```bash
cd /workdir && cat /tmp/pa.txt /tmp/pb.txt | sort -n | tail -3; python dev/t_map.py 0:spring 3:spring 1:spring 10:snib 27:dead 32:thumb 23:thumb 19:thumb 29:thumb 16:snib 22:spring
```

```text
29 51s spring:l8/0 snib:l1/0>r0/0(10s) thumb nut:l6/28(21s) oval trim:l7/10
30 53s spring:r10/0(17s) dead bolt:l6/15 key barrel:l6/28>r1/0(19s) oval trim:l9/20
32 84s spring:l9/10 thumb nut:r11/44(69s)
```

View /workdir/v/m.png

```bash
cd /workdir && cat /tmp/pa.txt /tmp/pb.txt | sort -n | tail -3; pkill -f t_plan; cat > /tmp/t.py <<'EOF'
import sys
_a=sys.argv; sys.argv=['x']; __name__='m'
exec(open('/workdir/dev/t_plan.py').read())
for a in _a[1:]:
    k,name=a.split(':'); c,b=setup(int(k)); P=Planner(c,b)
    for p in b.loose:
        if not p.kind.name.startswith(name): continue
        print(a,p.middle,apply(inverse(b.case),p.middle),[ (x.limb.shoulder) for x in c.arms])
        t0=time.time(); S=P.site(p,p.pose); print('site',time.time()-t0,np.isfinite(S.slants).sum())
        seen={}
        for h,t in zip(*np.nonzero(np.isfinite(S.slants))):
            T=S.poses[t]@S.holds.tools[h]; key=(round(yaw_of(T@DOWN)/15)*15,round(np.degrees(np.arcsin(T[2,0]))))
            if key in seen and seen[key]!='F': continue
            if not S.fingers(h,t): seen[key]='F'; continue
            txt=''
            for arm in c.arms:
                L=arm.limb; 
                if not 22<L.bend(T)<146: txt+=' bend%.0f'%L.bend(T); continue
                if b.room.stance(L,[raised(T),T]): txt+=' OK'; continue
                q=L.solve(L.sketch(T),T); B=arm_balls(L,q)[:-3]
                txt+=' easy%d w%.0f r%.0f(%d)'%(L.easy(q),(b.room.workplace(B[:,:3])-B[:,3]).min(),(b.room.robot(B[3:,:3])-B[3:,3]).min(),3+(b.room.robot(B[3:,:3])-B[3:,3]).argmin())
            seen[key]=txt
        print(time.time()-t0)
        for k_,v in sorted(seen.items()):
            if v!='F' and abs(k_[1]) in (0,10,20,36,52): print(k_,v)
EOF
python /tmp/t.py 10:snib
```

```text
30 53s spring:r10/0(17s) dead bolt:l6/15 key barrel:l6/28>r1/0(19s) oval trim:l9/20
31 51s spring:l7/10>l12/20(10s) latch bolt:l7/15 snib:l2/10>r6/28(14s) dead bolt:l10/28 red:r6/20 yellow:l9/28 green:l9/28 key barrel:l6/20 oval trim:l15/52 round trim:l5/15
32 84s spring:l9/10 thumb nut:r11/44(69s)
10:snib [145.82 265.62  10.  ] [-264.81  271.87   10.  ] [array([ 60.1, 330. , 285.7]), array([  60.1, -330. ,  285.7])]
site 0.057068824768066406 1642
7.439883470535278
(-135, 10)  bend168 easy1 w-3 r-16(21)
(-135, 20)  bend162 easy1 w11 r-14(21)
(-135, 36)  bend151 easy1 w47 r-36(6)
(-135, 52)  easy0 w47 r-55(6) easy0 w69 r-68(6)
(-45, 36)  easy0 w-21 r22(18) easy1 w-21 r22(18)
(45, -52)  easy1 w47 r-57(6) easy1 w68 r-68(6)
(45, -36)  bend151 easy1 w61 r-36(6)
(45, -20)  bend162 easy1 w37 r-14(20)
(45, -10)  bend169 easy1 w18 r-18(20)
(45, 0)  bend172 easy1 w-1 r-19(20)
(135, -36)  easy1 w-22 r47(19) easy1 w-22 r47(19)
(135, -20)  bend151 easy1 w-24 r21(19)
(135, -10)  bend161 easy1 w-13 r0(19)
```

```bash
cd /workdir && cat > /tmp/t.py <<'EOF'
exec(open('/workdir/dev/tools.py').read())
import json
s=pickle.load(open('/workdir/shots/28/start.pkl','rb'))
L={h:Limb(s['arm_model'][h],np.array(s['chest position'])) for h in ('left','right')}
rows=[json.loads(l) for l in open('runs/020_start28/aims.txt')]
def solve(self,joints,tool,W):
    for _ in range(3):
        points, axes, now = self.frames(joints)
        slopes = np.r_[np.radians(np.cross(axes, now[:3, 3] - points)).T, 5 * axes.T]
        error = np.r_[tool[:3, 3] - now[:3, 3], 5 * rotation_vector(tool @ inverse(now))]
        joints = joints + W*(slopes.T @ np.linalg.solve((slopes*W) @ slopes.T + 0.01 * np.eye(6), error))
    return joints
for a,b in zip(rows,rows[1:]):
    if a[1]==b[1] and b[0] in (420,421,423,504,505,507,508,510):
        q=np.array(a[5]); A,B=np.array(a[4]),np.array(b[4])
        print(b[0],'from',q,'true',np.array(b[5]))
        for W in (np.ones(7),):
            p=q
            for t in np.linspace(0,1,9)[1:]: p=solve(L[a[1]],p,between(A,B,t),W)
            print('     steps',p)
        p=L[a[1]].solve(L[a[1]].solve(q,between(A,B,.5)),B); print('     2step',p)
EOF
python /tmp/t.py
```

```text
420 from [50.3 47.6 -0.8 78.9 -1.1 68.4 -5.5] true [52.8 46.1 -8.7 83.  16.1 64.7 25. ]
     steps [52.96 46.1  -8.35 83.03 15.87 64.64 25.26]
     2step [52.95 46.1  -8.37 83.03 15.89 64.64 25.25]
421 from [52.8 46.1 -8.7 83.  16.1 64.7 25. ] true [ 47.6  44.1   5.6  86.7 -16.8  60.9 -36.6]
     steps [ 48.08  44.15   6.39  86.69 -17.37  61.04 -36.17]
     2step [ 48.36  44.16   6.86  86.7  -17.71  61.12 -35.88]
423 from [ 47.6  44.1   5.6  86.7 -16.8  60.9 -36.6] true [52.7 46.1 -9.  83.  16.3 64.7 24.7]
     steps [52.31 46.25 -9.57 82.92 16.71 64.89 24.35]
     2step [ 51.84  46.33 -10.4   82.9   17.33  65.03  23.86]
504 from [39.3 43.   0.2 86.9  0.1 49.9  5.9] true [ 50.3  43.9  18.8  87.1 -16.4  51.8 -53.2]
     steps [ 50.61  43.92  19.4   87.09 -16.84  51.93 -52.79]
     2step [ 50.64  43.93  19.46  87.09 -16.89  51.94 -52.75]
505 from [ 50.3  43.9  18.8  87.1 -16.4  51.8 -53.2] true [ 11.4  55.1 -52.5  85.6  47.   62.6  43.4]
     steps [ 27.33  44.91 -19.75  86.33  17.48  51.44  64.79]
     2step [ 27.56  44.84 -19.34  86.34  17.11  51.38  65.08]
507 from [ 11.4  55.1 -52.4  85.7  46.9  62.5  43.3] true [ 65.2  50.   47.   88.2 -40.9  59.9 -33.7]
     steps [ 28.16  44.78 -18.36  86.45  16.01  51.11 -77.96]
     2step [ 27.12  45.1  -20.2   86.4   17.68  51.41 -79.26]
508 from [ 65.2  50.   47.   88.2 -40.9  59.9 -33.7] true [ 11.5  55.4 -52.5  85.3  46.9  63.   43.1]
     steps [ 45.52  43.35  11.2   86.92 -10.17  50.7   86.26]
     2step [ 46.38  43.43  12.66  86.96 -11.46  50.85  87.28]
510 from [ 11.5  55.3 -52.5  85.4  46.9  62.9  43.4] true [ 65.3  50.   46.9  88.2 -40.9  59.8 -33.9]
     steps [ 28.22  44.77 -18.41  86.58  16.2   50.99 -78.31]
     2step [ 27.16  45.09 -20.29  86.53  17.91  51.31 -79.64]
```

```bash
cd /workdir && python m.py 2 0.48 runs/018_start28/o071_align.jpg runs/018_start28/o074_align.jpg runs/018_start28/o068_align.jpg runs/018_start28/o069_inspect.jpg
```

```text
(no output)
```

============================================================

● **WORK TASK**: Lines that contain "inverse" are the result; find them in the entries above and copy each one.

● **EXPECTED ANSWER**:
        print(a,p.middle,apply(inverse(b.case),p.middle),[ (x.limb.shoulder) for x in c.arms])
        error = np.r_[tool[:3, 3] - now[:3, 3], 5 * rotation_vector(tool @ inverse(now))]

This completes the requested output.